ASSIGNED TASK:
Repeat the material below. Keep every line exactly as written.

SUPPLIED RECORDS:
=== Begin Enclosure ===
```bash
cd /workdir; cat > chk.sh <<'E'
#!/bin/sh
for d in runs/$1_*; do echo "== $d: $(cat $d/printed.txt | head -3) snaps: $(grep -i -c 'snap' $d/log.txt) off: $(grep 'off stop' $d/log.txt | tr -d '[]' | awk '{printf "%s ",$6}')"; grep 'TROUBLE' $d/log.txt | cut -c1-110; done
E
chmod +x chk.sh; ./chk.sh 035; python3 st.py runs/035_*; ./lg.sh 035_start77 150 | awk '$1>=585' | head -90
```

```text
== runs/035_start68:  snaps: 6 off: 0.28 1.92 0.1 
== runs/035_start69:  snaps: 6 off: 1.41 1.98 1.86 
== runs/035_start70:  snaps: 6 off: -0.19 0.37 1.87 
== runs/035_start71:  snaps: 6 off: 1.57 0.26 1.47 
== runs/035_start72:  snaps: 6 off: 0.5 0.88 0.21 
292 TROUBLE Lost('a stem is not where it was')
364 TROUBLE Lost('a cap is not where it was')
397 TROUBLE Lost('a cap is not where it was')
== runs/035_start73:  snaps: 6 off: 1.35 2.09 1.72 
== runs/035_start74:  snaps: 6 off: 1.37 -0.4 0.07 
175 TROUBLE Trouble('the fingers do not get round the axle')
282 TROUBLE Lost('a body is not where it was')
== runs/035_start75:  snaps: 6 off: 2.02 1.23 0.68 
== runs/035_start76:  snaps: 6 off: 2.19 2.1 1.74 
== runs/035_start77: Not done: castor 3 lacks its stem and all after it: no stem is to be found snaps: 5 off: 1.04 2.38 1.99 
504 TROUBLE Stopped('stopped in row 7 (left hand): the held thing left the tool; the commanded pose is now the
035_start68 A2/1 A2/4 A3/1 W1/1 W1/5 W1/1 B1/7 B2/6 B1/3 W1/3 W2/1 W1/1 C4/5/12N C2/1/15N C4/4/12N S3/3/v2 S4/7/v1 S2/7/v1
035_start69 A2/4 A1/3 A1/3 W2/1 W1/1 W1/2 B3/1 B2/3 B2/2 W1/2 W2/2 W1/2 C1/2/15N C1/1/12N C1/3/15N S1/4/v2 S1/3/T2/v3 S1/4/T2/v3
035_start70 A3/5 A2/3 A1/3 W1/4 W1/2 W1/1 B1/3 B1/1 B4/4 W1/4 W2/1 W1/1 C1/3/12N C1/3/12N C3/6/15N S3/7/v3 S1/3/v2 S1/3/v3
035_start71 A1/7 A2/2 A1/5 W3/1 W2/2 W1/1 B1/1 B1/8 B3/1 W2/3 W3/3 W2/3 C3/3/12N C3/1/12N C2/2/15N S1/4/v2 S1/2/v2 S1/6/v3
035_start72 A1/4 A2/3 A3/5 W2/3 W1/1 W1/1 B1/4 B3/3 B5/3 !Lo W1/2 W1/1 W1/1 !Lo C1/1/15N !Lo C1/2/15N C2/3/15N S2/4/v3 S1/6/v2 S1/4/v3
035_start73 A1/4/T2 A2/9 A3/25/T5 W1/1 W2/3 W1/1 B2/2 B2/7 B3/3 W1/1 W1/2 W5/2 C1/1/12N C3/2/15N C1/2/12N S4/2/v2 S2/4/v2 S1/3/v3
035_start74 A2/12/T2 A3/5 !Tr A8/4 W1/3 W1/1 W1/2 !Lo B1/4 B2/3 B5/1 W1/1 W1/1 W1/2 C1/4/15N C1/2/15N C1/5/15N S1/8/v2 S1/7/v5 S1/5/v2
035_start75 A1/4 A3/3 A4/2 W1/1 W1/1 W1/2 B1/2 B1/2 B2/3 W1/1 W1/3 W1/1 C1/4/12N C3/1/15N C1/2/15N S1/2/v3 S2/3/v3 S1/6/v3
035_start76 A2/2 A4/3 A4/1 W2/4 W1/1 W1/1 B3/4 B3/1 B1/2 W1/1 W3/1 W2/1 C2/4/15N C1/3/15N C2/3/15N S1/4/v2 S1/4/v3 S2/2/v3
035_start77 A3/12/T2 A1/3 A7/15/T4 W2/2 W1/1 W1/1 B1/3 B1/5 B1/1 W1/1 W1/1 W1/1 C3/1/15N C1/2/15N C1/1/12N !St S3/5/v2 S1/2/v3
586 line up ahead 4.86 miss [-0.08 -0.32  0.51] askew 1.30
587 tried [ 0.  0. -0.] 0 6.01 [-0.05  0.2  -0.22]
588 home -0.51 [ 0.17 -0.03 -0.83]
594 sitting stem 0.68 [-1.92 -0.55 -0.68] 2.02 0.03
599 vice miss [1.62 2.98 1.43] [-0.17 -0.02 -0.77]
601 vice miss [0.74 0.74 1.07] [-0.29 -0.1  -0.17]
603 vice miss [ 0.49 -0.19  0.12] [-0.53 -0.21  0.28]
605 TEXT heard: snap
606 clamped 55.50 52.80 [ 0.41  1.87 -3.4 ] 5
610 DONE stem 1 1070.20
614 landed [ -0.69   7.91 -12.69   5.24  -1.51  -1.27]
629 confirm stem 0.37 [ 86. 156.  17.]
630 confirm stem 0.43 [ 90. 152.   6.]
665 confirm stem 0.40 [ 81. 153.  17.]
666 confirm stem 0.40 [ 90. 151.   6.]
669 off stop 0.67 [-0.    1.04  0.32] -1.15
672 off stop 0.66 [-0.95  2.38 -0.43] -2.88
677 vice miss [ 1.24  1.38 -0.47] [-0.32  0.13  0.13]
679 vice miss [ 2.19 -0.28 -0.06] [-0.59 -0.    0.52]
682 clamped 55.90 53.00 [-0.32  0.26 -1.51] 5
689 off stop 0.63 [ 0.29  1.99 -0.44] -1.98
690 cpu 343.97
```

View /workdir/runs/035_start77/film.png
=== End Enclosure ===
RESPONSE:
```bash
cd /workdir; cat > chk.sh <<'E'
#!/bin/sh
for d in runs/$1_*; do echo "== $d: $(cat $d/printed.txt | head -3) snaps: $(grep -i -c 'snap' $d/log.txt) off: $(grep 'off stop' $d/log.txt | tr -d '[]' | awk '{printf "%s ",$6}')"; grep 'TROUBLE' $d/log.txt | cut -c1-110; done
E
chmod +x chk.sh; ./chk.sh 035; python3 st.py runs/035_*; ./lg.sh 035_start77 150 | awk '$1>=585' | head -90
```

```text
== runs/035_start68:  snaps: 6 off: 0.28 1.92 0.1 
== runs/035_start69:  snaps: 6 off: 1.41 1.98 1.86 
== runs/035_start70:  snaps: 6 off: -0.19 0.37 1.87 
== runs/035_start71:  snaps: 6 off: 1.57 0.26 1.47 
== runs/035_start72:  snaps: 6 off: 0.5 0.88 0.21 
292 TROUBLE Lost('a stem is not where it was')
364 TROUBLE Lost('a cap is not where it was')
397 TROUBLE Lost('a cap is not where it was')
== runs/035_start73:  snaps: 6 off: 1.35 2.09 1.72 
== runs/035_start74:  snaps: 6 off: 1.37 -0.4 0.07 
175 TROUBLE Trouble('the fingers do not get round the axle')
282 TROUBLE Lost('a body is not where it was')
== runs/035_start75:  snaps: 6 off: 2.02 1.23 0.68 
== runs/035_start76:  snaps: 6 off: 2.19 2.1 1.74 
== runs/035_start77: Not done: castor 3 lacks its stem and all after it: no stem is to be found snaps: 5 off: 1.04 2.38 1.99 
504 TROUBLE Stopped('stopped in row 7 (left hand): the held thing left the tool; the commanded pose is now the
035_start68 A2/1 A2/4 A3/1 W1/1 W1/5 W1/1 B1/7 B2/6 B1/3 W1/3 W2/1 W1/1 C4/5/12N C2/1/15N C4/4/12N S3/3/v2 S4/7/v1 S2/7/v1
035_start69 A2/4 A1/3 A1/3 W2/1 W1/1 W1/2 B3/1 B2/3 B2/2 W1/2 W2/2 W1/2 C1/2/15N C1/1/12N C1/3/15N S1/4/v2 S1/3/T2/v3 S1/4/T2/v3
035_start70 A3/5 A2/3 A1/3 W1/4 W1/2 W1/1 B1/3 B1/1 B4/4 W1/4 W2/1 W1/1 C1/3/12N C1/3/12N C3/6/15N S3/7/v3 S1/3/v2 S1/3/v3
035_start71 A1/7 A2/2 A1/5 W3/1 W2/2 W1/1 B1/1 B1/8 B3/1 W2/3 W3/3 W2/3 C3/3/12N C3/1/12N C2/2/15N S1/4/v2 S1/2/v2 S1/6/v3
035_start72 A1/4 A2/3 A3/5 W2/3 W1/1 W1/1 B1/4 B3/3 B5/3 !Lo W1/2 W1/1 W1/1 !Lo C1/1/15N !Lo C1/2/15N C2/3/15N S2/4/v3 S1/6/v2 S1/4/v3
035_start73 A1/4/T2 A2/9 A3/25/T5 W1/1 W2/3 W1/1 B2/2 B2/7 B3/3 W1/1 W1/2 W5/2 C1/1/12N C3/2/15N C1/2/12N S4/2/v2 S2/4/v2 S1/3/v3
035_start74 A2/12/T2 A3/5 !Tr A8/4 W1/3 W1/1 W1/2 !Lo B1/4 B2/3 B5/1 W1/1 W1/1 W1/2 C1/4/15N C1/2/15N C1/5/15N S1/8/v2 S1/7/v5 S1/5/v2
035_start75 A1/4 A3/3 A4/2 W1/1 W1/1 W1/2 B1/2 B1/2 B2/3 W1/1 W1/3 W1/1 C1/4/12N C3/1/15N C1/2/15N S1/2/v3 S2/3/v3 S1/6/v3
035_start76 A2/2 A4/3 A4/1 W2/4 W1/1 W1/1 B3/4 B3/1 B1/2 W1/1 W3/1 W2/1 C2/4/15N C1/3/15N C2/3/15N S1/4/v2 S1/4/v3 S2/2/v3
035_start77 A3/12/T2 A1/3 A7/15/T4 W2/2 W1/1 W1/1 B1/3 B1/5 B1/1 W1/1 W1/1 W1/1 C3/1/15N C1/2/15N C1/1/12N !St S3/5/v2 S1/2/v3
586 line up ahead 4.86 miss [-0.08 -0.32  0.51] askew 1.30
587 tried [ 0.  0. -0.] 0 6.01 [-0.05  0.2  -0.22]
588 home -0.51 [ 0.17 -0.03 -0.83]
594 sitting stem 0.68 [-1.92 -0.55 -0.68] 2.02 0.03
599 vice miss [1.62 2.98 1.43] [-0.17 -0.02 -0.77]
601 vice miss [0.74 0.74 1.07] [-0.29 -0.1  -0.17]
603 vice miss [ 0.49 -0.19  0.12] [-0.53 -0.21  0.28]
605 TEXT heard: snap
606 clamped 55.50 52.80 [ 0.41  1.87 -3.4 ] 5
610 DONE stem 1 1070.20
614 landed [ -0.69   7.91 -12.69   5.24  -1.51  -1.27]
629 confirm stem 0.37 [ 86. 156.  17.]
630 confirm stem 0.43 [ 90. 152.   6.]
665 confirm stem 0.40 [ 81. 153.  17.]
666 confirm stem 0.40 [ 90. 151.   6.]
669 off stop 0.67 [-0.    1.04  0.32] -1.15
672 off stop 0.66 [-0.95  2.38 -0.43] -2.88
677 vice miss [ 1.24  1.38 -0.47] [-0.32  0.13  0.13]
679 vice miss [ 2.19 -0.28 -0.06] [-0.59 -0.    0.52]
682 clamped 55.90 53.00 [-0.32  0.26 -1.51] 5
689 off stop 0.63 [ 0.29  1.99 -0.44] -1.98
690 cpu 343.97
```

View /workdir/runs/035_start77/film.png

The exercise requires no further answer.